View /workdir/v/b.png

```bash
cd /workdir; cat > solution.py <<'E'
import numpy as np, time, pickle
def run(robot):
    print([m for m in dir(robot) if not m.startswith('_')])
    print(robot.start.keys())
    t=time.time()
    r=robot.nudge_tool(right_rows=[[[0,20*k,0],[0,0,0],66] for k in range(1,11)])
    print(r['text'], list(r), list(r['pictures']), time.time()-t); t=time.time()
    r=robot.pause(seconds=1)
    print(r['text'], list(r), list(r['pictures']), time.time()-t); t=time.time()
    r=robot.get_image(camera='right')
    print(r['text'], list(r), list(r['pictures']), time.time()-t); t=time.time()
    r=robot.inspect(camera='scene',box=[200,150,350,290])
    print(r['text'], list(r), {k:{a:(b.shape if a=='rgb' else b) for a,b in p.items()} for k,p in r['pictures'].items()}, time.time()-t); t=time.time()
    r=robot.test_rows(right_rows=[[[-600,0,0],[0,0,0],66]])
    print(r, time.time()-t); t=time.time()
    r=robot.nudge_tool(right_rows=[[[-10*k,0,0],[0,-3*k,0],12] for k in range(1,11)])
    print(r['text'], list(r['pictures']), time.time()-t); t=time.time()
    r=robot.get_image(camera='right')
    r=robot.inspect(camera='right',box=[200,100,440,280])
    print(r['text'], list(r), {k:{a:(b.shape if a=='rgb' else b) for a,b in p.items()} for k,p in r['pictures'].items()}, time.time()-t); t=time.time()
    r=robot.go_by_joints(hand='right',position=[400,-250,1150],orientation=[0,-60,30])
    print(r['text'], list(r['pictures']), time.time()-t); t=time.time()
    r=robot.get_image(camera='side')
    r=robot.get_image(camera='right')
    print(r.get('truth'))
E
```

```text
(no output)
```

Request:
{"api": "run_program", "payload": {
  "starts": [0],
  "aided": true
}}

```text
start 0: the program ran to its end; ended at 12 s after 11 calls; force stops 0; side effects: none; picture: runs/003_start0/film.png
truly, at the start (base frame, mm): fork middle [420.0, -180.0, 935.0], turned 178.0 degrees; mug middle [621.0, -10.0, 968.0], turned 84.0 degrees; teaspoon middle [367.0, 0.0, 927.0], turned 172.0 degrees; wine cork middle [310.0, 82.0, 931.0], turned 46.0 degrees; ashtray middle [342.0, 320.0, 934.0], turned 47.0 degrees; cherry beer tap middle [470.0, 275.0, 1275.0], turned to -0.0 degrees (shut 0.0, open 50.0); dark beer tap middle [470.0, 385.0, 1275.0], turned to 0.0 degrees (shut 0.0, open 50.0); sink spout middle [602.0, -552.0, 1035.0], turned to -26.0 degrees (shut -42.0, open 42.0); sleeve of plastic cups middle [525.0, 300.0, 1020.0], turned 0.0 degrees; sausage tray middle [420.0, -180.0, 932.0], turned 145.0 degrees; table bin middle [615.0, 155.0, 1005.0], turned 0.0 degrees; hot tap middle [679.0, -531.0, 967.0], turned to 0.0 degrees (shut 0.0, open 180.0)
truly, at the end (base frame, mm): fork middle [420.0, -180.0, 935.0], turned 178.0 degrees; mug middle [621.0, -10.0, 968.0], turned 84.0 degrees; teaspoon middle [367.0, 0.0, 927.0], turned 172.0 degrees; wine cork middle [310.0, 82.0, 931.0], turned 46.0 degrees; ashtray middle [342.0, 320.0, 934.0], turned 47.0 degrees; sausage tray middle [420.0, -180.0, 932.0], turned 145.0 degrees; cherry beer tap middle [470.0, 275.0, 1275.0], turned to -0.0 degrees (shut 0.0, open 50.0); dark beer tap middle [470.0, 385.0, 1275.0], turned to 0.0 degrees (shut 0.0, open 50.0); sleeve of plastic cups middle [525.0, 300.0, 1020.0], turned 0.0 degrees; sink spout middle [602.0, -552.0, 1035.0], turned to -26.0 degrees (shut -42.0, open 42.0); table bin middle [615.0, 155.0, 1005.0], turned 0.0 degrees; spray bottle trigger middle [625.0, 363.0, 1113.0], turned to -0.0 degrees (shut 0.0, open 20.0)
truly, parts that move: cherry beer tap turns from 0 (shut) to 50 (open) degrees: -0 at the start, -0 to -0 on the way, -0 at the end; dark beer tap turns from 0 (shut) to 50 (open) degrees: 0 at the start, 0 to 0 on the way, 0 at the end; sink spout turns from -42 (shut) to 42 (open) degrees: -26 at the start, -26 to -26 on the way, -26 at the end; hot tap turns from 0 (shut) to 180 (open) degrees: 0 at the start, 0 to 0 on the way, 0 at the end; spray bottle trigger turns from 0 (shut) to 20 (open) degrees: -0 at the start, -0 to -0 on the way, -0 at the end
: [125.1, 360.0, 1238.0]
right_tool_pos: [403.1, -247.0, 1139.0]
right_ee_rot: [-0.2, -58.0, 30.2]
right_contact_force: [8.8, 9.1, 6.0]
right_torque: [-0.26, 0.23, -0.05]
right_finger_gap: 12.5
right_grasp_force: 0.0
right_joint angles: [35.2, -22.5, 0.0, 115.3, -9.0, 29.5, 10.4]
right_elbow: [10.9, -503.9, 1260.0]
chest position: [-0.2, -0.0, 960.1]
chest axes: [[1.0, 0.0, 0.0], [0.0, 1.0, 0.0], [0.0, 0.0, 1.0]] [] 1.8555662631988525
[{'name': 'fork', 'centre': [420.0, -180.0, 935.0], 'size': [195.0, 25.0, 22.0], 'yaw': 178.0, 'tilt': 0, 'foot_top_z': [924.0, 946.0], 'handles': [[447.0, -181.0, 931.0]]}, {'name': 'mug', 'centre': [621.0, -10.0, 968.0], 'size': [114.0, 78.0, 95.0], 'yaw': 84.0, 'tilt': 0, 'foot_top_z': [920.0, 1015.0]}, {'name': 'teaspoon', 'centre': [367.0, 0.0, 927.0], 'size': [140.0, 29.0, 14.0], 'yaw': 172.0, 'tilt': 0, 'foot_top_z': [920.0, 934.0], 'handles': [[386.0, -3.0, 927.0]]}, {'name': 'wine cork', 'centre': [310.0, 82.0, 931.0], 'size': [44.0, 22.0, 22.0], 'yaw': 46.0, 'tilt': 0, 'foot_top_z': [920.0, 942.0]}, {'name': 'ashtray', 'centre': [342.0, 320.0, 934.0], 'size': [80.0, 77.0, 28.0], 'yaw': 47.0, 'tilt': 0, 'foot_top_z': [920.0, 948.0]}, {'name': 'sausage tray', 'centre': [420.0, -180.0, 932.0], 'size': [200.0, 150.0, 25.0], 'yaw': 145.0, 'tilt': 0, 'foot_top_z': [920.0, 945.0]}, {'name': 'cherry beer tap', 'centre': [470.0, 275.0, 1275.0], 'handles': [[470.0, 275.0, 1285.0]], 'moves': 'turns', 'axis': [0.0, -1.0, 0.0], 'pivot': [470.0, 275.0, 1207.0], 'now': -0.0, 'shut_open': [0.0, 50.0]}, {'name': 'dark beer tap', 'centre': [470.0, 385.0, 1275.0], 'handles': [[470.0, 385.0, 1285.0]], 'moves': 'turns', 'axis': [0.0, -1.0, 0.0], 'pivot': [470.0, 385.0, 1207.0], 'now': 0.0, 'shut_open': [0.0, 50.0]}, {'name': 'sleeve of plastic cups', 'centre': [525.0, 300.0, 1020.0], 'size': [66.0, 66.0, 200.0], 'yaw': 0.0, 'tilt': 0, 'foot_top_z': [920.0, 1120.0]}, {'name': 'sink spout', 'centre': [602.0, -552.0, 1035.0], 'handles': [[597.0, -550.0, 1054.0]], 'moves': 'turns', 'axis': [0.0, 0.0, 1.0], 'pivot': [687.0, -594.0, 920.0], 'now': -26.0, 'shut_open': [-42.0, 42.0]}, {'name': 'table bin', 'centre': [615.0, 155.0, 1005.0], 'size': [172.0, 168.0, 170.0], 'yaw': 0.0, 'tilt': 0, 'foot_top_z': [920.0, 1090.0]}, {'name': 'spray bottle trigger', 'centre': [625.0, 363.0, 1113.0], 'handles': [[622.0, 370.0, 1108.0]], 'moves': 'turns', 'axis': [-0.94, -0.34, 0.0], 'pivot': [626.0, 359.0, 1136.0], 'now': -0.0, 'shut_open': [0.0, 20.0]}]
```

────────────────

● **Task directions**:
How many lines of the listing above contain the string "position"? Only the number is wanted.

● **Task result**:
2